Discharges of BOD, N and P under different scenarios, and the corresponding estimated costs

Fig. 6

Incremental reduction of discharges of total P and total N from small settlements, depending on the level of treatment enforced. The colour coding reflects increasingly demanding scenarios, and the grey sector indicates the share of baseline discharges that would remain under the most demanding scenario

3.3 Costs and Benefits of Treatment for Smaller Agglomerations

Using the cost model described in Section 2.2, we can estimate the total costs of the various scenarios. These are presented together with the discharges of N, P and BOD in Fig. 5. While the costs increase quite mildly under scenarios entailing secondary treatment only, tertiary treatment causes a much sharper rise as shown by the graphs. We can appraise the cost-effectiveness of the various scenarios by referring to a conventional benefit-to-cost ratio (B/C) by valuing the removal of 1 kg of BOD, N and P through a shadow price of € 0.05, € 20 and € 30 respectively, in line with UNEP, 2015. A conventional benefit is calculated for each scenario by multiplying the removed quantities of BOD, N and P (Figs. 5 and 6) by the respective shadow prices. The benefit value of each scenario is then divided by the corresponding cost shown in Fig. 5. The calculated B/C for all scenarios is shown in Table 3. While B/C for a scenario of secondary treatment for all agglomerations above 1000 PE exceeds 2, this ratio decreases with more demanding scenarios and comes close to 1, or even below 1 when more advanced treatment is required for the smallest agglomerations.

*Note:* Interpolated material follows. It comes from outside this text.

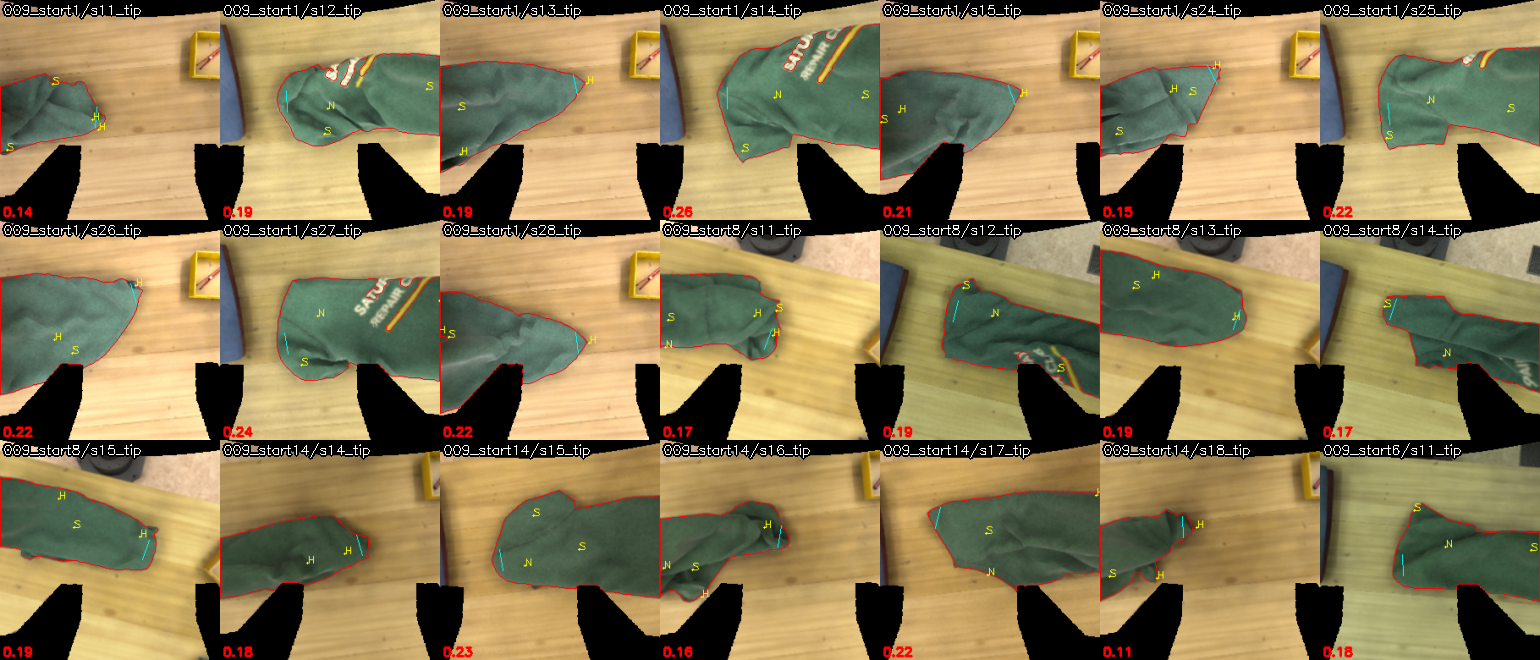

4 Discussion and Conclusions

Based on the model discussed in Section 2.1, we have identified 364,650 agglomerations below 2000 PE in the EU and the corresponding population of about 75 million people. This estimate is a factor 3 higher than a previous pan-European estimate by Vigiak et al. (2020), who estimated agglomerations not covered by the UWWTD to account for about 23 million people. Our estimates are rather in line with information recently collected and extrapolated from EU member states (Wood plc, pers. comm., 2022) as shown in Fig. 3. However, data on small agglomerations are not systematically collected and reported, limiting at present the accuracy of estimations within a factor of about 2. The GIS model used for the delineation of agglomerations is likely to overestimate the number and population of small agglomerations, because it identifies as small agglomerations any cluster of population meeting the continuity and separation criteria discussed in Section 2.1. In this way, we count as small agglomerations also many small clusters at borderline distance from larger agglomerations that in reality are likely to be connected to the wastewater treatment plant of the latter. For example, data for Austria (where all agglomerations above 50 PE can be assumed to always have a WWTP) indicate a number of 1040 agglomerations between 50 and 500 PE, 135 between 500 and 1000 PE and 120 between 1000 and 2000 PE (Lenz et al., 2021), much smaller than our estimates (5111, 667 and 447 agglomerations respectively). The population equivalents of agglomerations below 2000 PE is about 728,000 PE (Lenz et al., 2021), while we estimate about 1.4 million PE. At the same time, our estimate of the number of agglomerations below 50 PE is lower than the number reported by Langergraber et al. (2018) (4675 vs 6372 agglomerations), suggesting that the model is prone also to the error of identifying as a single agglomeration what can be in reality a cluster of separate, smaller agglomerations. However, in this case, the discrepancy seems less severe.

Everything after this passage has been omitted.